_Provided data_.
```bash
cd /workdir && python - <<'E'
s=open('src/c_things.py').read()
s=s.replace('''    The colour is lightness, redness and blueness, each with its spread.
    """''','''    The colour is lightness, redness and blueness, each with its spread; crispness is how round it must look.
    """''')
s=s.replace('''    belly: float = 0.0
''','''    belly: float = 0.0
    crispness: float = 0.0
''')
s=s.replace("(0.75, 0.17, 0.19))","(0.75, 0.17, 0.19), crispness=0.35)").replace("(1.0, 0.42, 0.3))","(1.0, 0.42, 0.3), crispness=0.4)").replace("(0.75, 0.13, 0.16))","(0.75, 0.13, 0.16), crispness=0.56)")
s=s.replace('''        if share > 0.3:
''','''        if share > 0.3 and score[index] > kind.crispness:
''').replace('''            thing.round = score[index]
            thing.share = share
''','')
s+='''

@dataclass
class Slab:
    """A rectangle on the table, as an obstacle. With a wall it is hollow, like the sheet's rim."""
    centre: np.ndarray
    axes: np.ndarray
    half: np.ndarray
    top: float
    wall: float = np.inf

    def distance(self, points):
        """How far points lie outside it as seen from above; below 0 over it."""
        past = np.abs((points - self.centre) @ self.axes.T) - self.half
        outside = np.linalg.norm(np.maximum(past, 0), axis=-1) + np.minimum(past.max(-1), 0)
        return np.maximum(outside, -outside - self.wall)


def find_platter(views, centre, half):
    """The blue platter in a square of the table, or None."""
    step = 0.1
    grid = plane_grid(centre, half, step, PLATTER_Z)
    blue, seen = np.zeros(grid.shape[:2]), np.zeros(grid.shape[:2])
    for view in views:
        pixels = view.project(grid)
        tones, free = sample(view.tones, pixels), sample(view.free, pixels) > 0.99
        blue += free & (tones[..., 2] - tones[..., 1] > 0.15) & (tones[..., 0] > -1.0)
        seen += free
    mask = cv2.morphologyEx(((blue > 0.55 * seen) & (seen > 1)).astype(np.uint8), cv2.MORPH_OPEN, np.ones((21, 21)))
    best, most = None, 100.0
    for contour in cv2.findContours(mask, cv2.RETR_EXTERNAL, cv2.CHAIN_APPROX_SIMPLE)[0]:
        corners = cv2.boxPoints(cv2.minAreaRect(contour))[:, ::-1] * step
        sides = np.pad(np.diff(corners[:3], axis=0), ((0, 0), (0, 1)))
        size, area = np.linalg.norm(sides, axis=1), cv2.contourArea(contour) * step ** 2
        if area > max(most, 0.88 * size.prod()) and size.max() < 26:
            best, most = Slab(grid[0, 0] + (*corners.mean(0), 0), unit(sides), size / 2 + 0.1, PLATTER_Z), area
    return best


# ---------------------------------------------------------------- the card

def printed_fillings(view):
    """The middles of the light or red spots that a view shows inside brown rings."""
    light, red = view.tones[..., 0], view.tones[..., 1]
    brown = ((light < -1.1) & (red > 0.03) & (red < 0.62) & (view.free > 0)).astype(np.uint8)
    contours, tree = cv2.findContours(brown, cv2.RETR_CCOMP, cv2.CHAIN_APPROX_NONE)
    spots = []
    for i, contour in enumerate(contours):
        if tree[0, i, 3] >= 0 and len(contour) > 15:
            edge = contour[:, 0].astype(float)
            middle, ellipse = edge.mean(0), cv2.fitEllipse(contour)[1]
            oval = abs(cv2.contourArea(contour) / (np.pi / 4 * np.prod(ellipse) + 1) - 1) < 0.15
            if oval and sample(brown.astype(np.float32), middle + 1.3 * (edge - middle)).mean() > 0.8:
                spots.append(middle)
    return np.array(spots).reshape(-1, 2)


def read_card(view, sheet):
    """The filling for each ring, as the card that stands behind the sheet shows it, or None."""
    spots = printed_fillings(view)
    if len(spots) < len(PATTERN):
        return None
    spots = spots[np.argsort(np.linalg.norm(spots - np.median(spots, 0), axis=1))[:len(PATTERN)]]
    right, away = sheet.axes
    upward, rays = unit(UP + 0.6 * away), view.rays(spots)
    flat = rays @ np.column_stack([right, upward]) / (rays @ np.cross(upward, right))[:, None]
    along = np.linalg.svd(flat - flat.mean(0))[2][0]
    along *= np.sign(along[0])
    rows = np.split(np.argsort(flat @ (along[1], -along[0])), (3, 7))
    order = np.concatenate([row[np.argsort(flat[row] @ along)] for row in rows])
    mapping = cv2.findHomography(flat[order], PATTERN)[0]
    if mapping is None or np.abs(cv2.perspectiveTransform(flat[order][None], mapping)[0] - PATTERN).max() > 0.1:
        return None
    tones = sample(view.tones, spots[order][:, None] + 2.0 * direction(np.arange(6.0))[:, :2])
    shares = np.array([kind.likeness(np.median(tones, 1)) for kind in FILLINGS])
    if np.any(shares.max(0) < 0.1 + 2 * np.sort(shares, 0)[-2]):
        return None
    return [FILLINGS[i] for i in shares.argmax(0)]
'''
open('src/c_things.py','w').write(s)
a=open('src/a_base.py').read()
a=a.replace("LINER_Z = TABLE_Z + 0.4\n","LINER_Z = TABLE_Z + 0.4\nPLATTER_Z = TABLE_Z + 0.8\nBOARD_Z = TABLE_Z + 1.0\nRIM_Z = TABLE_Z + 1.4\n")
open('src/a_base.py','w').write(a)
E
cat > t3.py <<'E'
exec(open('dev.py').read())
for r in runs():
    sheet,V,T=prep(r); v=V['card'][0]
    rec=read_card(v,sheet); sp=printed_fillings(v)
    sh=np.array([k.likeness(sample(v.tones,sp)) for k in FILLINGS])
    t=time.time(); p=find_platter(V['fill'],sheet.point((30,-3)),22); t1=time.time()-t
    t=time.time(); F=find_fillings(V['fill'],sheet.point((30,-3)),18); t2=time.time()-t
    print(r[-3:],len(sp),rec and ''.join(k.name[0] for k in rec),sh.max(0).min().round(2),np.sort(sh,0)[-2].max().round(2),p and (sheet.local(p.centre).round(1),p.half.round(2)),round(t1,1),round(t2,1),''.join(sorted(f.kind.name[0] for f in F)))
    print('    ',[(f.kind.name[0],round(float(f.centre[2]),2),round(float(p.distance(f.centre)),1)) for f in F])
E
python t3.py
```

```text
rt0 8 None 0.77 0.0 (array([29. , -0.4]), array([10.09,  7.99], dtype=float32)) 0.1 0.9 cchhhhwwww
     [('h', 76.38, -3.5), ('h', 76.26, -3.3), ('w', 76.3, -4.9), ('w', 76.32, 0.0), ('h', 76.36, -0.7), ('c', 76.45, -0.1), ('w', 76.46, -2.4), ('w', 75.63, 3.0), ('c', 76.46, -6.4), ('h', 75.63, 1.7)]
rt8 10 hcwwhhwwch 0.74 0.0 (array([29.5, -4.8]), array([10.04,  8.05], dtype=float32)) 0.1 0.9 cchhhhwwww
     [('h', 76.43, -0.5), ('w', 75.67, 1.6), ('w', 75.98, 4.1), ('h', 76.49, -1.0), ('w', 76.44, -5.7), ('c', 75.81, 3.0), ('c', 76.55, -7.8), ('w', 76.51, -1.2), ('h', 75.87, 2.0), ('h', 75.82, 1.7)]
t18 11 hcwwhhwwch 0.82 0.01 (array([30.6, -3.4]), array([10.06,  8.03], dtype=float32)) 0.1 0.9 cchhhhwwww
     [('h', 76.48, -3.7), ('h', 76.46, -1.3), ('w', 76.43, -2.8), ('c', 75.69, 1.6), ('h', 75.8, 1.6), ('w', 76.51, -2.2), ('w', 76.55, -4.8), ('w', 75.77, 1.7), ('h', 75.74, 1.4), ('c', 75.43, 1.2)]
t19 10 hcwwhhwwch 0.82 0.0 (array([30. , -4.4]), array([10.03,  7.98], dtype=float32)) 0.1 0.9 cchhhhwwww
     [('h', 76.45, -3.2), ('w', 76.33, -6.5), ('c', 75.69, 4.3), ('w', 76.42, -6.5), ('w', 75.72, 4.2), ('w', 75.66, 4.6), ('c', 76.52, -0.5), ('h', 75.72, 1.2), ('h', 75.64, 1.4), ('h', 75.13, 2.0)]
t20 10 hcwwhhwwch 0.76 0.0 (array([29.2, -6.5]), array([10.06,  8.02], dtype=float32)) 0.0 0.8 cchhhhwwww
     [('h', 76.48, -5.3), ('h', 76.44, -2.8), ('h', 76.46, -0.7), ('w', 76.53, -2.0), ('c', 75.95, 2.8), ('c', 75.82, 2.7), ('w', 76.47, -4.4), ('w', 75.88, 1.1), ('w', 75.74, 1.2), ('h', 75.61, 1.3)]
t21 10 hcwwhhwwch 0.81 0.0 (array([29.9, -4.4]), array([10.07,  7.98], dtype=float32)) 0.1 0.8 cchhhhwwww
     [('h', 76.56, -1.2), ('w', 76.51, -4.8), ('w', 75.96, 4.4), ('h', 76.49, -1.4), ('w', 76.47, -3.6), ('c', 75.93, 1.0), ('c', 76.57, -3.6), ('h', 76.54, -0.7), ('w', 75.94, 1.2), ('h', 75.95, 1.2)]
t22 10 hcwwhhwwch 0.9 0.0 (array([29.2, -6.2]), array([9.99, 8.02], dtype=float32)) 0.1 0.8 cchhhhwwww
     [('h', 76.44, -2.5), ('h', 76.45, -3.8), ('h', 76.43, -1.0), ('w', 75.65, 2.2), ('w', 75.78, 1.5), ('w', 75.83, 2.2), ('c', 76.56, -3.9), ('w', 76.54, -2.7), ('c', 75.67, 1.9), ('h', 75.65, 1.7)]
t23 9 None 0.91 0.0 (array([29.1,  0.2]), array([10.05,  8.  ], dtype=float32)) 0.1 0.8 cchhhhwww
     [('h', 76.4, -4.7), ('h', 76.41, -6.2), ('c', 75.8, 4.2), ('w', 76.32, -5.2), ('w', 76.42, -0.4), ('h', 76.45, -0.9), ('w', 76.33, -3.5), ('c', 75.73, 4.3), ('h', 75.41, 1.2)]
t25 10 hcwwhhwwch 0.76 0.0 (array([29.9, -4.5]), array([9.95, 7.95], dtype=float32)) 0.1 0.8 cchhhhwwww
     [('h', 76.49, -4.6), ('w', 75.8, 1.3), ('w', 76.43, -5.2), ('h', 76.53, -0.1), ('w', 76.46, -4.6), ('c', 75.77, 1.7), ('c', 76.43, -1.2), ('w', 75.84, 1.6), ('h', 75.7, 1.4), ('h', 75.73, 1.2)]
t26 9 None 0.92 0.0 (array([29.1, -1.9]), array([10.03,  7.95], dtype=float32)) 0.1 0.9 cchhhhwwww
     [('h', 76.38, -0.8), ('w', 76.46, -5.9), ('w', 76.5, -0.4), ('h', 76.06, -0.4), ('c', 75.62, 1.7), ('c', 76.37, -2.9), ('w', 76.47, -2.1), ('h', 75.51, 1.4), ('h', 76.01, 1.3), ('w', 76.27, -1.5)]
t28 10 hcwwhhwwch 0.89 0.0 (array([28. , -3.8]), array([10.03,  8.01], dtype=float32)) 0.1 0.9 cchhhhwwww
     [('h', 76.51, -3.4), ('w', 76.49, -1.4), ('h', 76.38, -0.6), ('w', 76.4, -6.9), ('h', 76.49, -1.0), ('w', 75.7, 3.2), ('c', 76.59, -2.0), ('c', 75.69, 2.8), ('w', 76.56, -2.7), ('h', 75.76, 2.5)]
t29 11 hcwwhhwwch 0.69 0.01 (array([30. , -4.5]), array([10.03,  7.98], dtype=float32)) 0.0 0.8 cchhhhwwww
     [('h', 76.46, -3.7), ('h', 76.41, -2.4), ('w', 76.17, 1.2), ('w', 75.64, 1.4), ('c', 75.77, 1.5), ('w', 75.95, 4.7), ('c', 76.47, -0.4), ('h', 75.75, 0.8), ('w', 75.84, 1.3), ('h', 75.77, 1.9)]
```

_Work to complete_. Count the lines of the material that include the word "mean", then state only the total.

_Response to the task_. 4